日中国交正常化後、正式な国交回復をめざした日中両国であったが、「覇権条項」をめぐって難航し、ようやく1978年、華国鋒・鄧小平政権と福田内閣との間で合意が成立し、平和友好条約が締結された。

 1972年の日中国交正常化以来、日本政府と中華人民共和国政府は、両国が交戦状態を終了させ正式な国交を樹立するための平和条約の交渉が続けた。しかし日中共同声明に盛り込まれた「覇権条項」を平和条約にも採り入れるかどうか、をめぐって交渉が難航した。当時中国は、1971年の林彪事件の直後であり、文化大革命はますます混迷の度を深めていた。
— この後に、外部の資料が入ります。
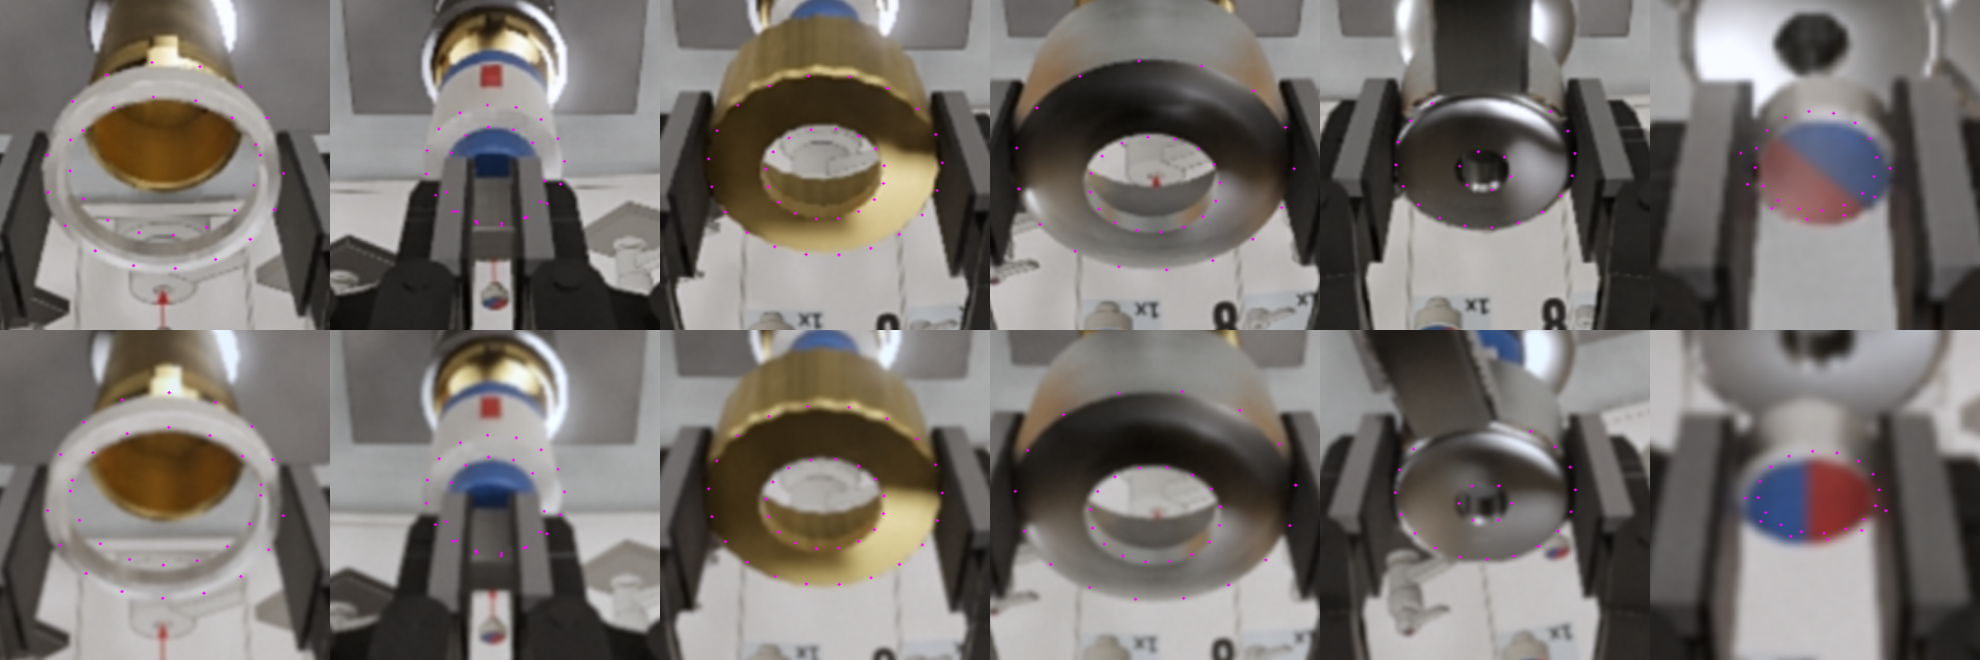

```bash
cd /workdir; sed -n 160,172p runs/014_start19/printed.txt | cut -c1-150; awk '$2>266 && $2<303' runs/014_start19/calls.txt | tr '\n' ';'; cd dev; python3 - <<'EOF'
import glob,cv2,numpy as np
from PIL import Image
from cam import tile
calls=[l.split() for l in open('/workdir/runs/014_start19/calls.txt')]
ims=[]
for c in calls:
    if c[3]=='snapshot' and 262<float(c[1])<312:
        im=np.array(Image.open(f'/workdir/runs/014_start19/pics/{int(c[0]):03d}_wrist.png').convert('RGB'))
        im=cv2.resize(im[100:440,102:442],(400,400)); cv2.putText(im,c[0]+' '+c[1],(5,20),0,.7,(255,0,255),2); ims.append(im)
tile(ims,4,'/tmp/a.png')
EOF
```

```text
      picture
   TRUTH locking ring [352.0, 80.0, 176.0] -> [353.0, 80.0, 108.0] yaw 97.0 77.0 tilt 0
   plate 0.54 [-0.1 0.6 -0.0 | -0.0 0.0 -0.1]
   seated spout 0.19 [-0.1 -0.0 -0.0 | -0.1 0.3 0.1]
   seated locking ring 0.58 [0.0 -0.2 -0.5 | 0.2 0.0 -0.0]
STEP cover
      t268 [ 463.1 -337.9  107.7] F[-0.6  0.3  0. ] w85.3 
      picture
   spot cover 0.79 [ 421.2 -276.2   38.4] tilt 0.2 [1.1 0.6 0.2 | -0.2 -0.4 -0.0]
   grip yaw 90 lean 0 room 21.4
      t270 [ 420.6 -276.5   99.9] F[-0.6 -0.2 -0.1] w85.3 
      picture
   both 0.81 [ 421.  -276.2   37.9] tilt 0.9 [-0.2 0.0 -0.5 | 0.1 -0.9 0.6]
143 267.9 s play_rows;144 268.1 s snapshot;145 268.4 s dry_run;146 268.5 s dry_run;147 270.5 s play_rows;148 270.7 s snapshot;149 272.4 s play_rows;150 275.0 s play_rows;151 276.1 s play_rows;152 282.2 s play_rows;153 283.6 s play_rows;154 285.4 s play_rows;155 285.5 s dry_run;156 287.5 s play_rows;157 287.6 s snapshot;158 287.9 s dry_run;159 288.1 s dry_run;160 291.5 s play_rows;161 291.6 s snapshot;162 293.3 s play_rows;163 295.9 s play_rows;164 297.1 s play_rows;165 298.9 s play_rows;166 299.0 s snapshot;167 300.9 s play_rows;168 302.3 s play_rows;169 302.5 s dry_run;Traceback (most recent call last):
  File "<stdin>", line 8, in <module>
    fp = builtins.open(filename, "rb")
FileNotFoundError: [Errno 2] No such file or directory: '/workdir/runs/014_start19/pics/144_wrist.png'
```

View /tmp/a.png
毛沢東の権威が動揺する中、四人組周恩来鄧小平らの権力闘争が激化していた。また、外交では中ソ対立が解決の糸口をつかめず、緊張状態が続いていた。そのような行き詰まりをまず外交で打開しようとしたのが、72年のニクソン訪中受け入れと米中外交交渉の再開であった。

「覇権条項」をめぐり難航

 「覇権条項」とは、日中共同声明第7項にある「日中両国間の国交正常化は第三国に対するものではない。両国のいずれも、アジア・太平洋地域において覇権を求めるべきではなく、このような覇権を確立しようとする他のいかなる国あるいは集団による試みにも反対する」というものであった。同様の条項は同年のニクソン訪中の際に締結された米中共同声明にも含まれていた。
 つまり覇権条項とは「反覇権条項」であり、中国・日本も含め、あらゆる国の覇権に反対するという、至極当然の内容であったが、当時まだ中ソ対立が続いていたので中国にとっては「ソ連の覇権主義に反対する」ことが主眼であった。その条項が日中平和条約に盛り込まれることは、ソ連から見れば、日中がソ連の覇権に共同して当たるととれるので、ソ連は強く反発した。また、日本国内にもソ連との関係も重視して、覇権条項に反対する意見も強かった。

日中平和友好条約の締結

 条約交渉は覇権条項の扱いをめぐって難航したが中国の情勢が大きく変わり、一挙に交渉が進展した。それは1976年の毛沢東の死去、77年の鄧小平の復権、そして文化大革命の終焉であった。
 このような変化を受けてようやく1978年8月12日、中国の華国鋒政権と日本の福田赳夫内閣は「この条約は第三国(注、ここではつまりソ連のこと)との関係に関する各締結国の立場には影響を及ぼすものではない」という「第三国条項」を加えることで妥協が成立し、調印にこぎ着けた。10月には中国の鄧小平副首相が来日し、東京で批准書が交換され、正式に発足した。

参考 覇権条項のその後

 中ソ対立は1979年の中越戦争など、なおも尾を引いていたが、80年代に入るとソ連の政治・経済の行き詰まりが明確となり、1985年のゴルバチョフ政権の登場によって一気に解消に向かい、中ソ関係の正常化が図られたため、「覇権条項」は意味をなさなくなった。
 しかし、2000年代以降は、中国自体の東シナ海・南シナ海での海上進出が顕著になっている。これは中国自身が覇権主義を採っていると言わざるを得ない。日本は、日中共同声明と日中平和友好条約で両国共にどの国の覇権にも反対するという条項で合意していることをもう一度思い出し、中国の覇権主義に反対すると共に、軍事的反応ではなく外交によって対峙していくべきであろう。
 年表を見ていると、福田首相は1978年8月12日、北京で日中平和友好条約に調印した直後の8月15日には靖国神社を内閣総理大臣として参拝している。中国に媚を売ったとして批判されることを恐れての行動であったのだろうが、日本軍国主義の中国侵略を肯定するこの行動ははたして日中平和友好条約の精神と整合性がとれるのだろうか、日本の為政者の腹を中国に見透かされることになった。